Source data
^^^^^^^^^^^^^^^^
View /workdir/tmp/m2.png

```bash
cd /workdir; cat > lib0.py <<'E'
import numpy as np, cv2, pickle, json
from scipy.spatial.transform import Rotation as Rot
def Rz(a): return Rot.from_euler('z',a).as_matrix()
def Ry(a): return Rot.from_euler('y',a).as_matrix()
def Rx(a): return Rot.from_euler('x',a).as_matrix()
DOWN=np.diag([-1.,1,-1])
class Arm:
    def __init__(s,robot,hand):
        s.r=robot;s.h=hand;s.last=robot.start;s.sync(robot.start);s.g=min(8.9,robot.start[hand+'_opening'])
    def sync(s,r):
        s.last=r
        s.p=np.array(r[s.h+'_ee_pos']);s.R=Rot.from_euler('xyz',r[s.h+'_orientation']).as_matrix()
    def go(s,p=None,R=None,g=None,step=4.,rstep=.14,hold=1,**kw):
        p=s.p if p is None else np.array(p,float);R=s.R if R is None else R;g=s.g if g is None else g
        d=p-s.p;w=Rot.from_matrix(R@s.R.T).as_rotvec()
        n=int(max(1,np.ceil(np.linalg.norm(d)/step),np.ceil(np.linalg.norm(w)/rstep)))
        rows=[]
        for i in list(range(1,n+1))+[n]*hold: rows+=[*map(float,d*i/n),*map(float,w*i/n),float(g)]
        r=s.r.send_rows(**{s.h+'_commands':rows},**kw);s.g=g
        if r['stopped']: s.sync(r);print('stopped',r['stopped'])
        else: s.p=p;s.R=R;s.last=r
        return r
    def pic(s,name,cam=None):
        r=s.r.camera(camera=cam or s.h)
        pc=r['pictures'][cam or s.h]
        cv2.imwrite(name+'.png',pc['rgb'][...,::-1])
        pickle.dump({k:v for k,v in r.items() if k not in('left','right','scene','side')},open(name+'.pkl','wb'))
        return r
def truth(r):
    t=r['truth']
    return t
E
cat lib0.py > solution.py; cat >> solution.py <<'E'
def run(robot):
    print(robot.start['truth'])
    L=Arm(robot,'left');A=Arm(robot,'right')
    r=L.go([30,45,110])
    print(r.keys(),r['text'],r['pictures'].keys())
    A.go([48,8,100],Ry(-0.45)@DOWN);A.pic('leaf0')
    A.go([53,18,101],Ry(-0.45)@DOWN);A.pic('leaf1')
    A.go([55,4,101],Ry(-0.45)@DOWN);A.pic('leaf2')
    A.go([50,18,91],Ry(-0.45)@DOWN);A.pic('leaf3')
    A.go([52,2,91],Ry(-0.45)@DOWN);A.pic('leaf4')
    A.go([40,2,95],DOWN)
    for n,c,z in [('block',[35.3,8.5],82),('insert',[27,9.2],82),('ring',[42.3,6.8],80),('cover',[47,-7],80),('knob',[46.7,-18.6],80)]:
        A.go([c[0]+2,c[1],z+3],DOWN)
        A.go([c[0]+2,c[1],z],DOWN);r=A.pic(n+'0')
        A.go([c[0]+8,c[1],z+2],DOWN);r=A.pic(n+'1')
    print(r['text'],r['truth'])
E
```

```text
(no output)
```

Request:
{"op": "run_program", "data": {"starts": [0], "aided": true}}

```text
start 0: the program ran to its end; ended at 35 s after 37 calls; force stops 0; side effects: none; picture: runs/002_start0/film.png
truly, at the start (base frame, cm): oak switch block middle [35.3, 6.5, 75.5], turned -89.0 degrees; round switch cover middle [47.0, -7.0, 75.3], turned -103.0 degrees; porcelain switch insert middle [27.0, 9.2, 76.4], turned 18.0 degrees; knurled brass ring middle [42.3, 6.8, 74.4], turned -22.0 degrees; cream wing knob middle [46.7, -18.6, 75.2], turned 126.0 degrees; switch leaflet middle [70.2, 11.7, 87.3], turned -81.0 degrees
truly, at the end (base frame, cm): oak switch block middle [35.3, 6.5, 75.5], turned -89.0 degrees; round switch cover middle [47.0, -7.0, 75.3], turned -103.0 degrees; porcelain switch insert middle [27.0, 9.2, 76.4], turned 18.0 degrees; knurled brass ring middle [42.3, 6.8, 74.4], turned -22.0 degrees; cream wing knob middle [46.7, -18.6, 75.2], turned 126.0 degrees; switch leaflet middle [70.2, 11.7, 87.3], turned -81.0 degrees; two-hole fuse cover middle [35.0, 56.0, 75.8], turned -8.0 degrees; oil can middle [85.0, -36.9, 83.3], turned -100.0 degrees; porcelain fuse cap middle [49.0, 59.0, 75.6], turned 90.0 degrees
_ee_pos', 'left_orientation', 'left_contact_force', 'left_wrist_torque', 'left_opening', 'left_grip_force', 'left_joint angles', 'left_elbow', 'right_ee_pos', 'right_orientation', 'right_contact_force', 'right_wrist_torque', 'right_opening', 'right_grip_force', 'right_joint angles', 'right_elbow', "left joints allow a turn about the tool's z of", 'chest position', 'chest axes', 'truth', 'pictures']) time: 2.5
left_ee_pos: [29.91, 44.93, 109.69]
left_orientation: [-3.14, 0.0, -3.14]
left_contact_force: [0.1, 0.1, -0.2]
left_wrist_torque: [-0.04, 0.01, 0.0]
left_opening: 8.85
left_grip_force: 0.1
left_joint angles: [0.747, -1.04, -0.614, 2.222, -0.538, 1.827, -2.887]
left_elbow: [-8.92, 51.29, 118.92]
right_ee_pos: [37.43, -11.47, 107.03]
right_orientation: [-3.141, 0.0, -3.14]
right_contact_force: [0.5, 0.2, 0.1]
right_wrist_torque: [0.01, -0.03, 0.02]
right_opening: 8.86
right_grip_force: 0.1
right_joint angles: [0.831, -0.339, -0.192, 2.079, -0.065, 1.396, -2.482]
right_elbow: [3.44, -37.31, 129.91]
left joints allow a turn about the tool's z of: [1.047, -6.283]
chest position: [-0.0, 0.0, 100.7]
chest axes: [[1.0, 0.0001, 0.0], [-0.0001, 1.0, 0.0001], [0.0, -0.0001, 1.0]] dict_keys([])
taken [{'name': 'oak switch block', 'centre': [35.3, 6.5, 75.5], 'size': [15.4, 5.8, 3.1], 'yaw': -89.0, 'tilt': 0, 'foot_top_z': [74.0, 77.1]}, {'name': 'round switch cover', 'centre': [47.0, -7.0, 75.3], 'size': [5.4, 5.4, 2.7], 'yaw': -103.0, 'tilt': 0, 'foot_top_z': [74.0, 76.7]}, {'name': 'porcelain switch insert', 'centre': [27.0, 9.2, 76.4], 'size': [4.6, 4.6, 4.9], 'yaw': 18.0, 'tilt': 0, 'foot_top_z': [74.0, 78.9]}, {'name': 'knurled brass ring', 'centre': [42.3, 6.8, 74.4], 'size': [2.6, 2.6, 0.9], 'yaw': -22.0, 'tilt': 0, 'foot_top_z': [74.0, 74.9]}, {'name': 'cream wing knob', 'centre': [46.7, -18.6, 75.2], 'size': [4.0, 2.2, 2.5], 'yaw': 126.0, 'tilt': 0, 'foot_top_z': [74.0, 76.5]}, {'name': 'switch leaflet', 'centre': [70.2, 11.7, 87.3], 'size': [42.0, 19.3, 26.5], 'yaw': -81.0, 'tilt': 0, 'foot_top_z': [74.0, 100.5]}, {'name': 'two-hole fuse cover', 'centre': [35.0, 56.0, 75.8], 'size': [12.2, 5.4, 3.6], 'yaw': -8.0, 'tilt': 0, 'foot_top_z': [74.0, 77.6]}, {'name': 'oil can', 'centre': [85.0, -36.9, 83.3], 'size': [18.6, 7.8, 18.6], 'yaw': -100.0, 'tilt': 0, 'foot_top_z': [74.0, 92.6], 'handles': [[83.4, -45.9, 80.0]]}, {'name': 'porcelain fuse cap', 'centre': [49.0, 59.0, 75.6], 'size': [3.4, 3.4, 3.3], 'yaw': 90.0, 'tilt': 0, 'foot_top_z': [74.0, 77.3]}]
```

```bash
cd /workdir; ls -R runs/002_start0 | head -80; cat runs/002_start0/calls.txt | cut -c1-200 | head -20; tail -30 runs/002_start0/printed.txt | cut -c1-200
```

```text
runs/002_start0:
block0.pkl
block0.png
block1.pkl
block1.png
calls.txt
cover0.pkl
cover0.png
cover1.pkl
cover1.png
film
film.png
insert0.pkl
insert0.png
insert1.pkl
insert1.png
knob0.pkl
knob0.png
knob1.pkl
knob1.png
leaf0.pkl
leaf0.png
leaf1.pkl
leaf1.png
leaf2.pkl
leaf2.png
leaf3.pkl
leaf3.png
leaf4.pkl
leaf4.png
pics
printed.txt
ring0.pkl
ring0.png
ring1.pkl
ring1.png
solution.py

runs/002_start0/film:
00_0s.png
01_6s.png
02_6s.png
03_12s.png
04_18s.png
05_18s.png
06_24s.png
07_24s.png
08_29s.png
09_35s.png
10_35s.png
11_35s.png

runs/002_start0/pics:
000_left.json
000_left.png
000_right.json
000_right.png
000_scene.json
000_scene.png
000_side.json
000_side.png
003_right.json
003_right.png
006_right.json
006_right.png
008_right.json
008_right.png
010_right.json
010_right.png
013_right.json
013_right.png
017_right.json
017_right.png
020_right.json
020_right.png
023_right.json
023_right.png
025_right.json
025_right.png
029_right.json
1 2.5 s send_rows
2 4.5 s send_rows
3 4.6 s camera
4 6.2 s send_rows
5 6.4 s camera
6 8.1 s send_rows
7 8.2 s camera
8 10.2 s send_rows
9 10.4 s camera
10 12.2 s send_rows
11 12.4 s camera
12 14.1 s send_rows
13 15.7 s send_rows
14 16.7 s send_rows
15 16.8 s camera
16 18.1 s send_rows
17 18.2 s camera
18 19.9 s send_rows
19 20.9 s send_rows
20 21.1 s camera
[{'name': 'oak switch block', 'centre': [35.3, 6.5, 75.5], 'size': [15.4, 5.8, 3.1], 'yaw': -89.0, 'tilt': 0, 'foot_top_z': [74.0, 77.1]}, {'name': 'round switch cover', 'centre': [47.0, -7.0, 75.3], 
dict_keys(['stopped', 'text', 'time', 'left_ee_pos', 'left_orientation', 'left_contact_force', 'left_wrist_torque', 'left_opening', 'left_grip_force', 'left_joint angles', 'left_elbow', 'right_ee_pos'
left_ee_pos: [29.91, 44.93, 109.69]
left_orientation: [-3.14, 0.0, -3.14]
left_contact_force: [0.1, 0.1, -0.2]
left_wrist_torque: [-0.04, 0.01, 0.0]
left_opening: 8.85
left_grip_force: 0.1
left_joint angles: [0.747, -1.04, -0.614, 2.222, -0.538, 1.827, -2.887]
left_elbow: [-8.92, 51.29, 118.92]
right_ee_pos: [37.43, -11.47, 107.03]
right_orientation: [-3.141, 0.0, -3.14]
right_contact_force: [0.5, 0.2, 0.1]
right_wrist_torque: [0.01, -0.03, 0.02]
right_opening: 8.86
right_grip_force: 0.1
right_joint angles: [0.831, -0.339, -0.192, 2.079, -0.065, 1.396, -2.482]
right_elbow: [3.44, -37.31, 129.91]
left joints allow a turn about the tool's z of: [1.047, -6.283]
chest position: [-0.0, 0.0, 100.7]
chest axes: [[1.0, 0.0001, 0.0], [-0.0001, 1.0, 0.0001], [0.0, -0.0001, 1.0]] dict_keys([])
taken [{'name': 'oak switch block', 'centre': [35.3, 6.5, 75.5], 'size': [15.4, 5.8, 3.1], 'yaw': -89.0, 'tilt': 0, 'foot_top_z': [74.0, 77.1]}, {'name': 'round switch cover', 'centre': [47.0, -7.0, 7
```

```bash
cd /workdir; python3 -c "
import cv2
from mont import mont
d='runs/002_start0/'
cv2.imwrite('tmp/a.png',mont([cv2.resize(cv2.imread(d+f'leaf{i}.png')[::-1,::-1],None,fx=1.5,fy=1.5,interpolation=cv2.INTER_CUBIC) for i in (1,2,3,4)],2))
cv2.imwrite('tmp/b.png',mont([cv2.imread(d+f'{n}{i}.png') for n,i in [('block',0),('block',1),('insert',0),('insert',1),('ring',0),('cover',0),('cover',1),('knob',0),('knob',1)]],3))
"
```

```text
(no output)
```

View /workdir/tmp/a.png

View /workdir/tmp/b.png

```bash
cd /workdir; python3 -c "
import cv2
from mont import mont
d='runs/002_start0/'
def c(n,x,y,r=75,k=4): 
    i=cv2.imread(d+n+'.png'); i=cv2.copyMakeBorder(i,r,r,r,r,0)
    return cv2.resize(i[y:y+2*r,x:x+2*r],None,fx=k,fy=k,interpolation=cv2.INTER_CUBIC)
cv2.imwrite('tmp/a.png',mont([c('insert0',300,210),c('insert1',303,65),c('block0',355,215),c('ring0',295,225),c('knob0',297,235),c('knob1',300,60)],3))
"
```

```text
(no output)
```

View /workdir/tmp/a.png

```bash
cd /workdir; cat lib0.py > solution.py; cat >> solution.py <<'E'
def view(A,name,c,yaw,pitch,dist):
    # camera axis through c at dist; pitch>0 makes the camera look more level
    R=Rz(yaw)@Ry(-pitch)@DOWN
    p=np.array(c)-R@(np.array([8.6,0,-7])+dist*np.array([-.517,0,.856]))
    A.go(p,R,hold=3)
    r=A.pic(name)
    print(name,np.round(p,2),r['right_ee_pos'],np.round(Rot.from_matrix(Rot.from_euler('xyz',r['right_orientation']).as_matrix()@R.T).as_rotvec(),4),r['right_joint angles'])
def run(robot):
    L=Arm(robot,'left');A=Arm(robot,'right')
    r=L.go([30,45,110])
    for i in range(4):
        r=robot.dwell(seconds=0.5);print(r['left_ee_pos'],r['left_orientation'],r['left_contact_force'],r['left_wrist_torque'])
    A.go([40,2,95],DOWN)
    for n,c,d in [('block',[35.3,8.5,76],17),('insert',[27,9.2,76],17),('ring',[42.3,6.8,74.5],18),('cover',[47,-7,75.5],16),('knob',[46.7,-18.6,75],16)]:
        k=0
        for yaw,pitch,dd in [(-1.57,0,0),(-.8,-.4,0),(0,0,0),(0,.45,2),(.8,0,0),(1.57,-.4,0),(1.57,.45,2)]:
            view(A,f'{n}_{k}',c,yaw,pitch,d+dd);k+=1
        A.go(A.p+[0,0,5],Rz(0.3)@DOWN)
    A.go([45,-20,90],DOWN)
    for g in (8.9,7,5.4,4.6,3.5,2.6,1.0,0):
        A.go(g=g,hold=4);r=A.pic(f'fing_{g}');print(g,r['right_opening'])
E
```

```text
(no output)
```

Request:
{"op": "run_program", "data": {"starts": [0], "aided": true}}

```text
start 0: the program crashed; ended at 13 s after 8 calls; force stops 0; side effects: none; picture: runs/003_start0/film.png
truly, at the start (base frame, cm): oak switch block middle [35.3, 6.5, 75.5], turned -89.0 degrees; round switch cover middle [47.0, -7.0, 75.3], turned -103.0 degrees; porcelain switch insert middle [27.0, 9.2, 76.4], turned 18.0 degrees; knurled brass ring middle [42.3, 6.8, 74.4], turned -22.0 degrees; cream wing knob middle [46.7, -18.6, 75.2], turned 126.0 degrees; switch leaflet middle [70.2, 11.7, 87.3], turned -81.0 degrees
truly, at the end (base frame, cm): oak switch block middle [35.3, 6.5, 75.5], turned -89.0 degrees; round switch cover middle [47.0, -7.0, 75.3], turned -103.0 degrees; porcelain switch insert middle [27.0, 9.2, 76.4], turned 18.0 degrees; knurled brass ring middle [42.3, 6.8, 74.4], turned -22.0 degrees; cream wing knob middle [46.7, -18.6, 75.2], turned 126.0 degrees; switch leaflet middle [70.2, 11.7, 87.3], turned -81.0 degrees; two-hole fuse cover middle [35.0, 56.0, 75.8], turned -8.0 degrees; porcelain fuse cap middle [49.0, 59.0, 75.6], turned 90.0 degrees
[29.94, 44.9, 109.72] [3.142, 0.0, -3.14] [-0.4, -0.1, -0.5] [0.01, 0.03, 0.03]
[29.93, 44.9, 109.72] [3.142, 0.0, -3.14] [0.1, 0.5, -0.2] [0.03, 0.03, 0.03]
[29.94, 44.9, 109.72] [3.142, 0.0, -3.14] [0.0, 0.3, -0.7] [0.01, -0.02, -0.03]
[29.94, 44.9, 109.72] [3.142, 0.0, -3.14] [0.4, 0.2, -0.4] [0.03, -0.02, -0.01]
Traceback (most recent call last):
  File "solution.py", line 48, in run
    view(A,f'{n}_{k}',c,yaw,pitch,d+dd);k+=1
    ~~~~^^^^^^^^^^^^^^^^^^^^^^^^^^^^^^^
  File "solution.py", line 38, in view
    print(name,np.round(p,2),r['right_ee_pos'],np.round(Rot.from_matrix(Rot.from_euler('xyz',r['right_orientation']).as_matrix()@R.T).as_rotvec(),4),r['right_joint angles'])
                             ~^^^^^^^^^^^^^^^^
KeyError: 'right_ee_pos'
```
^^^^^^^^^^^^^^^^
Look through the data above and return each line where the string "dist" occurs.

def view(A,name,c,yaw,pitch,dist):
    # camera axis through c at dist; pitch>0 makes the camera look more level
    p=np.array(c)-R@(np.array([8.6,0,-7])+dist*np.array([-.517,0,.856]))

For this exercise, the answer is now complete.